Só que ao fazê-lo, correm o risco de perante obstáculos idênticos, noutro contexto, voltarem a viver situações das quais fugiram. Só que agora, noutra morada. Isto acontece com muita frequência, é a tal abordagem tentativa-erro que referi acima.
O que é contudo interessante observar para lá desta impaciência e exigência da parte ‘destes Millennials’, é que quando são escutados e apoiados no seu processo de reflexão, alavancam recursos extraordinários para lidarem com as situações. São capazes de se adaptar e de se tornar proactivos. A prova disso mesmo, é que muitos deles acabam por abordar de forma assertiva pessoas chave nas organizações. Ao fazê-lo de forma reflectida e objectiva, conseguem muitas vezes influenciar novas perspectivas nos decisores, podendo ser correspondidos em alguma medida. Quando isso acontece, sentem-se orgulhosos de si. Sentem que foram capazes de influenciar a organização e de abrir espaço para fazer o seu caminho. Por seu lado, as entidades conseguem retê-los e a relação de confiança sai fortalecida.

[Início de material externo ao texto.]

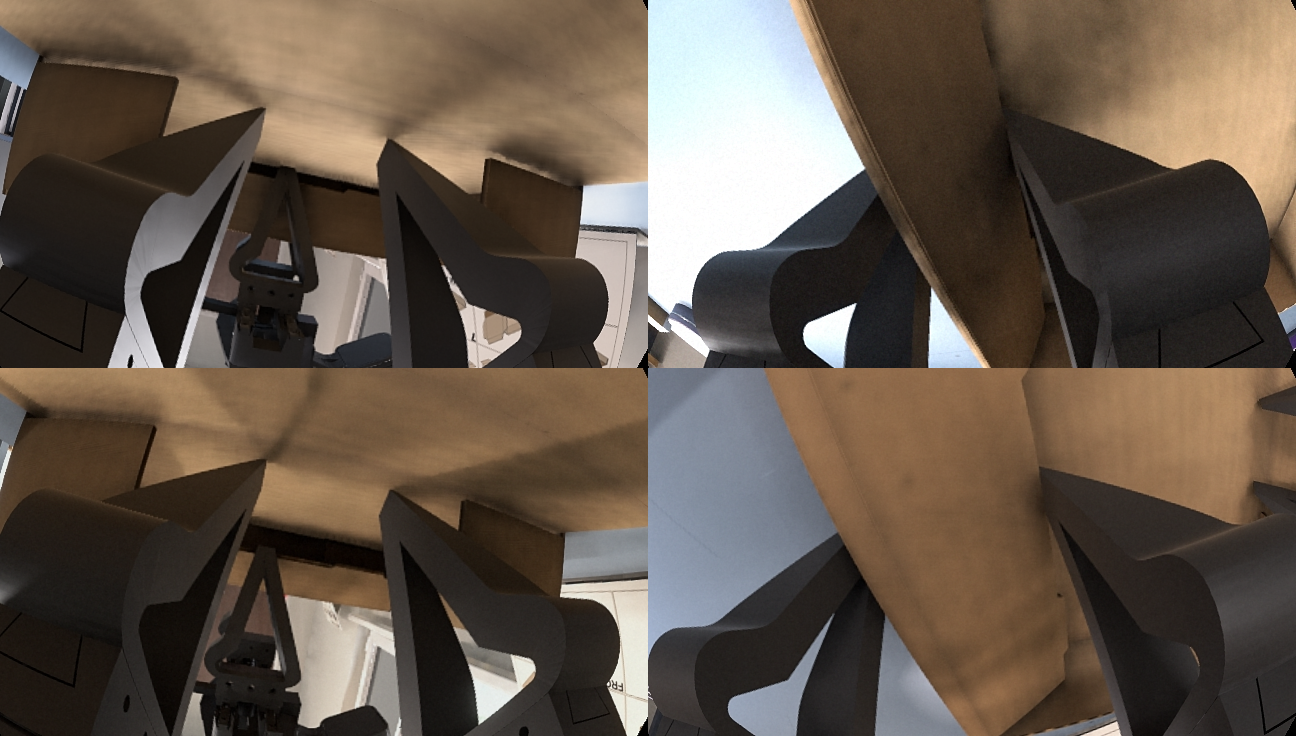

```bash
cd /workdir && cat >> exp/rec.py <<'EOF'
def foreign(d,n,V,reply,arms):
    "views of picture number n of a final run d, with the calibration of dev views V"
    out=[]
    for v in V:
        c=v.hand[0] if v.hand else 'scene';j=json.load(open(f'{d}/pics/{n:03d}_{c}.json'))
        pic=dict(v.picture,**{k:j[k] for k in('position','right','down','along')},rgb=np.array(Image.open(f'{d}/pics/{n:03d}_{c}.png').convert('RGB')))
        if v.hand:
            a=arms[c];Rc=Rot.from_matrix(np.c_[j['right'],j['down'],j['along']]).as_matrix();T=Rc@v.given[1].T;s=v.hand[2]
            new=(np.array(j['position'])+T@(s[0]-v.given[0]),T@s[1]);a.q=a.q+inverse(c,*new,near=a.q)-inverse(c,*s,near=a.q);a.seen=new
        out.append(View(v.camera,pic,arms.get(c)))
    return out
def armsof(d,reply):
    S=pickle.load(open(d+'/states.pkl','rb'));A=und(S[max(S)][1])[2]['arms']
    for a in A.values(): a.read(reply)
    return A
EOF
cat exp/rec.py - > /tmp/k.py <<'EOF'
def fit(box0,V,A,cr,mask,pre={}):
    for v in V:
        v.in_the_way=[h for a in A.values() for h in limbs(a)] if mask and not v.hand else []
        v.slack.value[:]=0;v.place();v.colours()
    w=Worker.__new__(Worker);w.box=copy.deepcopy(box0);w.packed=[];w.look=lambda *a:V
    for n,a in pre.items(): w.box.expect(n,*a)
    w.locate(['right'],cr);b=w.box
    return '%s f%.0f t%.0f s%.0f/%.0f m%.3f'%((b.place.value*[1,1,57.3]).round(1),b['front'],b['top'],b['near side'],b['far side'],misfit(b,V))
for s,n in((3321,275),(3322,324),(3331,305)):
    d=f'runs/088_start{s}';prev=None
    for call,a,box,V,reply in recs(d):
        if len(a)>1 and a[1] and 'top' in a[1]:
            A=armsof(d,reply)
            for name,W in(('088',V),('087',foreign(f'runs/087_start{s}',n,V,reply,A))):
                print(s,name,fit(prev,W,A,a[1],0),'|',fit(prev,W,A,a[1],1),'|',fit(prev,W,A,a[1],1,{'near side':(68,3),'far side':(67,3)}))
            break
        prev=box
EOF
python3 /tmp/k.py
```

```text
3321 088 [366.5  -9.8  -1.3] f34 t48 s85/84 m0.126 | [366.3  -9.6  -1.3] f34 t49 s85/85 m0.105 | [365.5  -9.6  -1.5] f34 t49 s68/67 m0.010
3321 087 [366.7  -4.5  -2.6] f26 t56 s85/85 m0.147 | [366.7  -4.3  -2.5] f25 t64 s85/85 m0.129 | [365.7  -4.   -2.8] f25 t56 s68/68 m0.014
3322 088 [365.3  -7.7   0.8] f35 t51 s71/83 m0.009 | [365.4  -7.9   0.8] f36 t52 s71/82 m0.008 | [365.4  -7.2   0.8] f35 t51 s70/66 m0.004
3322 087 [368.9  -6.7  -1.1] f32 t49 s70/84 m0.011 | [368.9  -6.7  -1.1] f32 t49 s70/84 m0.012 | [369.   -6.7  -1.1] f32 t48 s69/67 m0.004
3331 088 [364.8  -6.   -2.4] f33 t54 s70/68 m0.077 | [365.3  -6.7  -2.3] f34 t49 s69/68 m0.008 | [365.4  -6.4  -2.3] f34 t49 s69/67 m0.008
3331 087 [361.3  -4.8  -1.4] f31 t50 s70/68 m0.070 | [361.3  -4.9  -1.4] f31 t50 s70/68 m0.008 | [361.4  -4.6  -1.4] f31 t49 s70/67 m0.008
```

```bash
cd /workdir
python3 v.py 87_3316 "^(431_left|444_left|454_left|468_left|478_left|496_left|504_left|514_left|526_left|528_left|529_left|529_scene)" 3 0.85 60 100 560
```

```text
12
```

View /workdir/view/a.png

Porém, o que faz verdadeira diferença, é quando ‘estes Millennials’ se dedicam a aumentar o seu autoconhecimento. Angariam no decurso desse exercício uma maior serenidade. Compreendem as suas forças, os seus interesses e os seus drivers de actuação natural transformando-os em modelos de valor para a sociedade, comunidade ou empresas nas quais se encontram inseridos ou nas quais pretendam estar no futuro. A partir daí, compreendem melhor quem são, quais podem ser os seus papéis e como os podem desempenhar.
Por isso, é minha opinião que uma abordagem de coaching para com ‘estes Millennials’ é crucial.
Da minha experiência, verifico que quando os Millennials vêem caminhos possíveis que permitam a sua expressão, com potencial de impacto positivo, são capazes de ser exemplos inspiradores para qualquer um de nós apesar de tantas vezes serem rotulados de egocêntricos e impacientes. Inspiram-nos principalmente se nunca tivemos a coragem de simplesmente parar e pedir ajuda para reflectir sobre algo tão importante como o nosso bem-estar no trabalho!
Em síntese,
Se você for um Millennial compreenda que a impaciência irá à partida levá-lo a comportamentos de fuga. Prefira aprofundar o conhecimento de si e munir-se de ferramentas para agir de forma assertiva.
Se você gerir Millennials aposte em escutá-los e compreendê-los verdadeiramente. Partilhe com eles a sua experiência e apoie-os assumidamente. Vai ver que ao fazê-lo são muitos os benefícios que a médio prazo irão nascer.
É caso para se dizer que mais vale incomodados do que impacientes!